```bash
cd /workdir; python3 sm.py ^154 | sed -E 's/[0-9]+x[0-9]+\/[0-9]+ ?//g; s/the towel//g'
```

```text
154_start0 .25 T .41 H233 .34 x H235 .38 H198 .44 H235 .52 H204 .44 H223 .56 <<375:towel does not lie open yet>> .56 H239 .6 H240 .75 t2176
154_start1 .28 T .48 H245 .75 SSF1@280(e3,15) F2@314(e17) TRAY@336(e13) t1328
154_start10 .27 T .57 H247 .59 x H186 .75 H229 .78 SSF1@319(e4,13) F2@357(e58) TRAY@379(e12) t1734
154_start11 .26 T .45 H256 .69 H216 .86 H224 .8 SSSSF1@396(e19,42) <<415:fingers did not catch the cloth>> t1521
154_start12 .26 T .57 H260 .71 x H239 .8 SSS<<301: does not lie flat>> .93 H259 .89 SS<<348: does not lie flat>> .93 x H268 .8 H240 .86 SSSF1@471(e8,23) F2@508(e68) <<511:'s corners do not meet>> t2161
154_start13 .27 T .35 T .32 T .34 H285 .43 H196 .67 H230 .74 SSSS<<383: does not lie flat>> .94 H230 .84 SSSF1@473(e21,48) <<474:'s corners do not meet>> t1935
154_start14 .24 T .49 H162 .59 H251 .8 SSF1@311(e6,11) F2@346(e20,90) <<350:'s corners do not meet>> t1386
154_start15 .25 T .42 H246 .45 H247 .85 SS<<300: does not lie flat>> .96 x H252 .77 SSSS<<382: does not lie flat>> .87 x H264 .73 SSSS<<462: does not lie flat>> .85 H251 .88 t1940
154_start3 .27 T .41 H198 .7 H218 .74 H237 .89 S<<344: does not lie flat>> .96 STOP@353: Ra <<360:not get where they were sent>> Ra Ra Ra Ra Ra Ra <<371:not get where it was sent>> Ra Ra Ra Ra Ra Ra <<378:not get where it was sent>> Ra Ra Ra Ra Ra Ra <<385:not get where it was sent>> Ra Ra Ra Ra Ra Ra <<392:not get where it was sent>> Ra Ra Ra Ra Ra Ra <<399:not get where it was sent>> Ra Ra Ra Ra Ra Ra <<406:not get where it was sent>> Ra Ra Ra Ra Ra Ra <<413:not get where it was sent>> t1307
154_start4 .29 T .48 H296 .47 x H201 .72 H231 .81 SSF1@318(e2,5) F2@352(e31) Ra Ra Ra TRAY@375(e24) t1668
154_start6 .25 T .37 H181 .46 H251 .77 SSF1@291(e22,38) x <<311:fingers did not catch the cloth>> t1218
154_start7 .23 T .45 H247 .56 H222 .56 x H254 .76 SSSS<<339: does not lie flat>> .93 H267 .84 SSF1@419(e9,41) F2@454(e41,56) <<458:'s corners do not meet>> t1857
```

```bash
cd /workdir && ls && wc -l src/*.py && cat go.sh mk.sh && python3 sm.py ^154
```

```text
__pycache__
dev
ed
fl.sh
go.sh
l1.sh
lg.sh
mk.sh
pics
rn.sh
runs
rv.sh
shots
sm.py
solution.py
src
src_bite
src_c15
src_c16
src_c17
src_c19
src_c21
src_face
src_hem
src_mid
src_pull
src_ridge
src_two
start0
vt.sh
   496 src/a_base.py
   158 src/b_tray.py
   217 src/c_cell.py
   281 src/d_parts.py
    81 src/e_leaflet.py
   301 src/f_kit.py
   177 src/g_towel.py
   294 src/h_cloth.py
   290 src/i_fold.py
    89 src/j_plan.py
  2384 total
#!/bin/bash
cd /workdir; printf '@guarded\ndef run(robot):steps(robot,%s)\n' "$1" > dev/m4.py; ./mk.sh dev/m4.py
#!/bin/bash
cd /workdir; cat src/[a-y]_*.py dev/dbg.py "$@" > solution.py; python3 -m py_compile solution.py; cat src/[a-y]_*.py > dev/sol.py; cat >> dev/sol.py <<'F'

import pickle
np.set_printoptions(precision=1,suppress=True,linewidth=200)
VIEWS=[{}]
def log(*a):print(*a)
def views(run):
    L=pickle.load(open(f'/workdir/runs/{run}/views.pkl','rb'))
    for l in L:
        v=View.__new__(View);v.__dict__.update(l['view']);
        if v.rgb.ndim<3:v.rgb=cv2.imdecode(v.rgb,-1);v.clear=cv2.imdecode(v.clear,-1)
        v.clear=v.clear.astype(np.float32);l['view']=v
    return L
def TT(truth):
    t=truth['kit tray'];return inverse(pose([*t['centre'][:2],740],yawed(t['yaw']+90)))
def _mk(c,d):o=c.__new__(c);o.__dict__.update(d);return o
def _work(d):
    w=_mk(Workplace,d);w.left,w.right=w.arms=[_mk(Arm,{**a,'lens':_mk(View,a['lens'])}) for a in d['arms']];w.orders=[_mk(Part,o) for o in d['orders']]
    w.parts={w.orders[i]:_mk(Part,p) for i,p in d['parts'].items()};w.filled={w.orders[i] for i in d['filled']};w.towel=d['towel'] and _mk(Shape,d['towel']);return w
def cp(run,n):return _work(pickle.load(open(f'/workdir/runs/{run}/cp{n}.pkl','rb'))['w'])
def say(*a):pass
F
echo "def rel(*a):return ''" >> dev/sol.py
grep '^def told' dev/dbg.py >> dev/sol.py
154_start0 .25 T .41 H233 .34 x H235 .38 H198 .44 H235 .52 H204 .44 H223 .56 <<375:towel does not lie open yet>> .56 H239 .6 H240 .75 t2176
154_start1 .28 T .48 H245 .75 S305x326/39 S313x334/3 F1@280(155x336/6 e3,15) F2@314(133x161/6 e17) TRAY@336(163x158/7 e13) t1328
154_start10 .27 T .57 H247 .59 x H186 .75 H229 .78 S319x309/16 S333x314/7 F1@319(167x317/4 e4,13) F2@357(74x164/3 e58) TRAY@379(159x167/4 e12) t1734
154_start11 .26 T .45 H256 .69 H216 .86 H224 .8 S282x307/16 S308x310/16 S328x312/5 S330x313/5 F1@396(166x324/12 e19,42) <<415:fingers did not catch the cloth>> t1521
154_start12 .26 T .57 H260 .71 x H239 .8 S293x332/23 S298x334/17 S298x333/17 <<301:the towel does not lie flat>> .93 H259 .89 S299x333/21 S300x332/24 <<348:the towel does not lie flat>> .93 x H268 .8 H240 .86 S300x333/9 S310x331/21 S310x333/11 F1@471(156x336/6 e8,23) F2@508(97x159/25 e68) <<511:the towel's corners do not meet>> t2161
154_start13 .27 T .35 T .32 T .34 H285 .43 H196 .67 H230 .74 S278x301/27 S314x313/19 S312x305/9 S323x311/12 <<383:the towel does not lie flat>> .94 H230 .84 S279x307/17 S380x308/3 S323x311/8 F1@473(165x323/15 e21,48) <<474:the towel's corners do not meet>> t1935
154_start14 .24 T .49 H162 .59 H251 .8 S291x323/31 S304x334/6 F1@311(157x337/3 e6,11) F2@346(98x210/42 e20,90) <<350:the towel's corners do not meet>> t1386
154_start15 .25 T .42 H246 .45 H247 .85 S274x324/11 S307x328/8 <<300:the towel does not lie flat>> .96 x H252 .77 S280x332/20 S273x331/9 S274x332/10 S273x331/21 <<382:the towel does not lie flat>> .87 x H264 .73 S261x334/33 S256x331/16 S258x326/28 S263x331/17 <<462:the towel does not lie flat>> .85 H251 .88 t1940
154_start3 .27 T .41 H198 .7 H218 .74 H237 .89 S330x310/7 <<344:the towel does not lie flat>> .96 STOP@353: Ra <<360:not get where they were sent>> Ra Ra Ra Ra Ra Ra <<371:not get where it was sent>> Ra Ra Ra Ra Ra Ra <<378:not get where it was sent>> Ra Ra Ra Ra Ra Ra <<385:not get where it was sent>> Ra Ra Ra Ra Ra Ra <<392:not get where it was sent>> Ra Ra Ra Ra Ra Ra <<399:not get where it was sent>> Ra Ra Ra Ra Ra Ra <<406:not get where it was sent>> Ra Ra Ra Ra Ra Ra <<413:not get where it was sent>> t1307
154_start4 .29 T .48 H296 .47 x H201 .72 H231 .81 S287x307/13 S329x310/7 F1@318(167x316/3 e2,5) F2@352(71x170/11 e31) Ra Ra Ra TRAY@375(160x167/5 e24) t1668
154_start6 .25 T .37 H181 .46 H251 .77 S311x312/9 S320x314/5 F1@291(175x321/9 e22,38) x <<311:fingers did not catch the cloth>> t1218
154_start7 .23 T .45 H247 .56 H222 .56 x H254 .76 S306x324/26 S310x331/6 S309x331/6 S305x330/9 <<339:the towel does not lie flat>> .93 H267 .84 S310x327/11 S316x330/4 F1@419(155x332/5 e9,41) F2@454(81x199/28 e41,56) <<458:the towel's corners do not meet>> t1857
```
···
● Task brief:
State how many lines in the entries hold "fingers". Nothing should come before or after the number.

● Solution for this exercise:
4